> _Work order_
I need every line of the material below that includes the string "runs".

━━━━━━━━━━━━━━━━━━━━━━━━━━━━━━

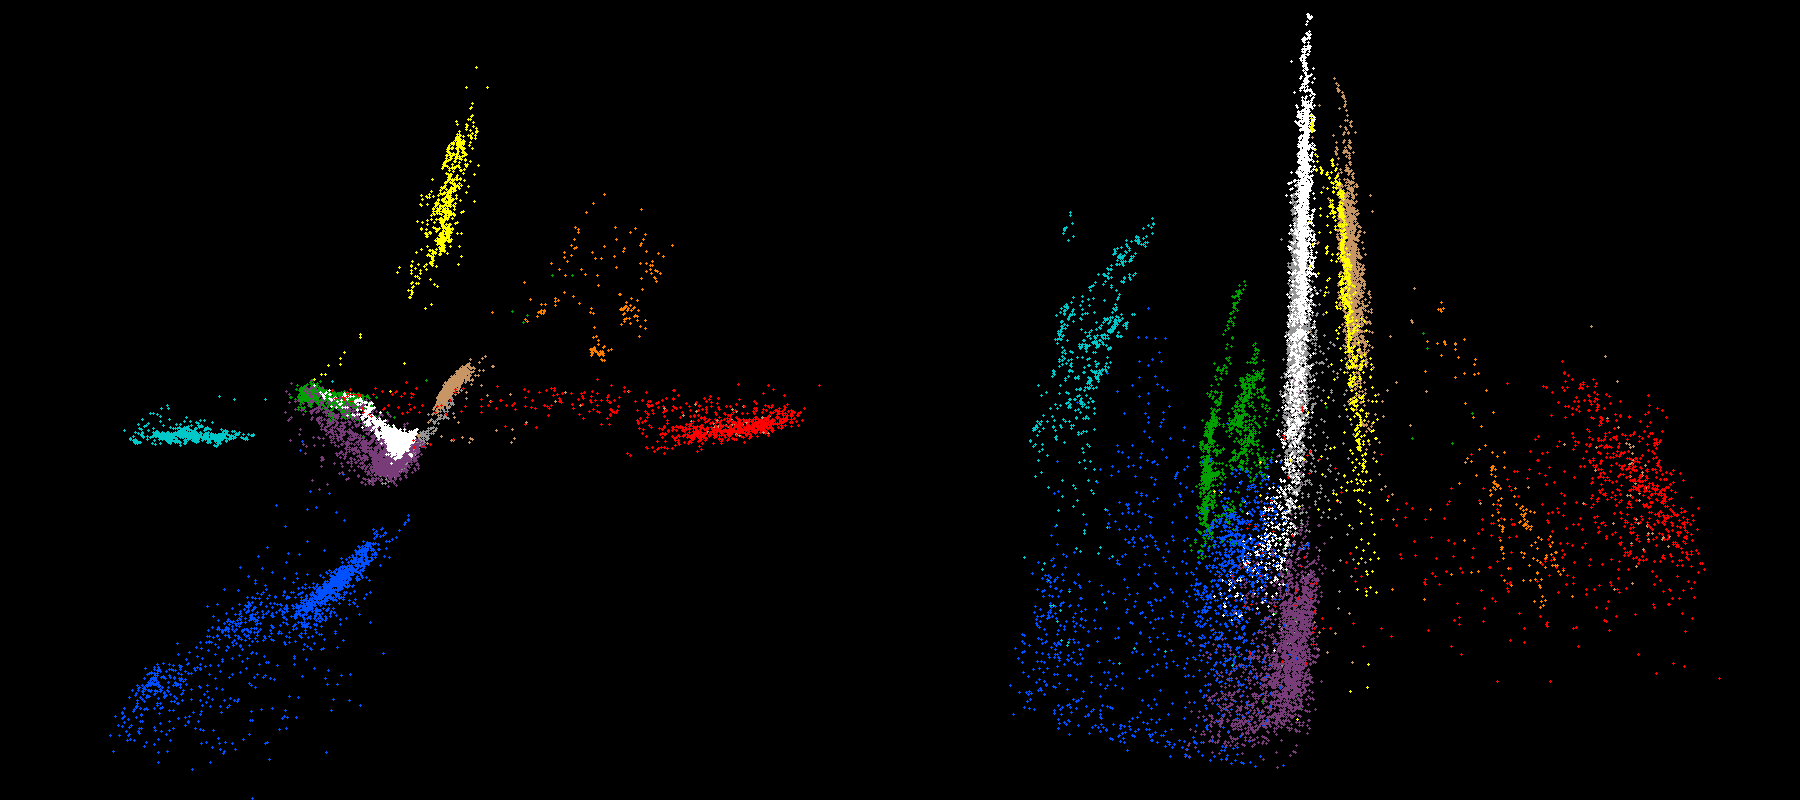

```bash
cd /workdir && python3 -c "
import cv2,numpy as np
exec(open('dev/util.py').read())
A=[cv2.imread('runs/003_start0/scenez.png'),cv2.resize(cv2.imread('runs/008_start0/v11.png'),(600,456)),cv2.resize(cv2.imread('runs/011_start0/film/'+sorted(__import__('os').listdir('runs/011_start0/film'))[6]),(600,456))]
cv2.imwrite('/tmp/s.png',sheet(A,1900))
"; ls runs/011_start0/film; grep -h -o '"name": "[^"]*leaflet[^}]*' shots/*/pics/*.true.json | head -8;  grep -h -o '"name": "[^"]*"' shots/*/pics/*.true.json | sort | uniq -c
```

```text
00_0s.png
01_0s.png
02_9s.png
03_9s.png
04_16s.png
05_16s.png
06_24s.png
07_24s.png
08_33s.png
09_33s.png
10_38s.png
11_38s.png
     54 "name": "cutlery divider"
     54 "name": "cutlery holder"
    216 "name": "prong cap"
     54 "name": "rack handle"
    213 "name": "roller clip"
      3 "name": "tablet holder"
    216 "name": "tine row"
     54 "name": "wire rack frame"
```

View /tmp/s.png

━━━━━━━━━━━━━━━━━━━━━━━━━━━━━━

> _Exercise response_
A=[cv2.imread('runs/003_start0/scenez.png'),cv2.resize(cv2.imread('runs/008_start0/v11.png'),(600,456)),cv2.resize(cv2.imread('runs/011_start0/film/'+sorted(__import__('os').listdir('runs/011_start0/film'))[6]),(600,456))]
"; ls runs/011_start0/film; grep -h -o '"name": "[^"]*leaflet[^}]*' shots/*/pics/*.true.json | head -8;  grep -h -o '"name": "[^"]*"' shots/*/pics/*.true.json | sort | uniq -c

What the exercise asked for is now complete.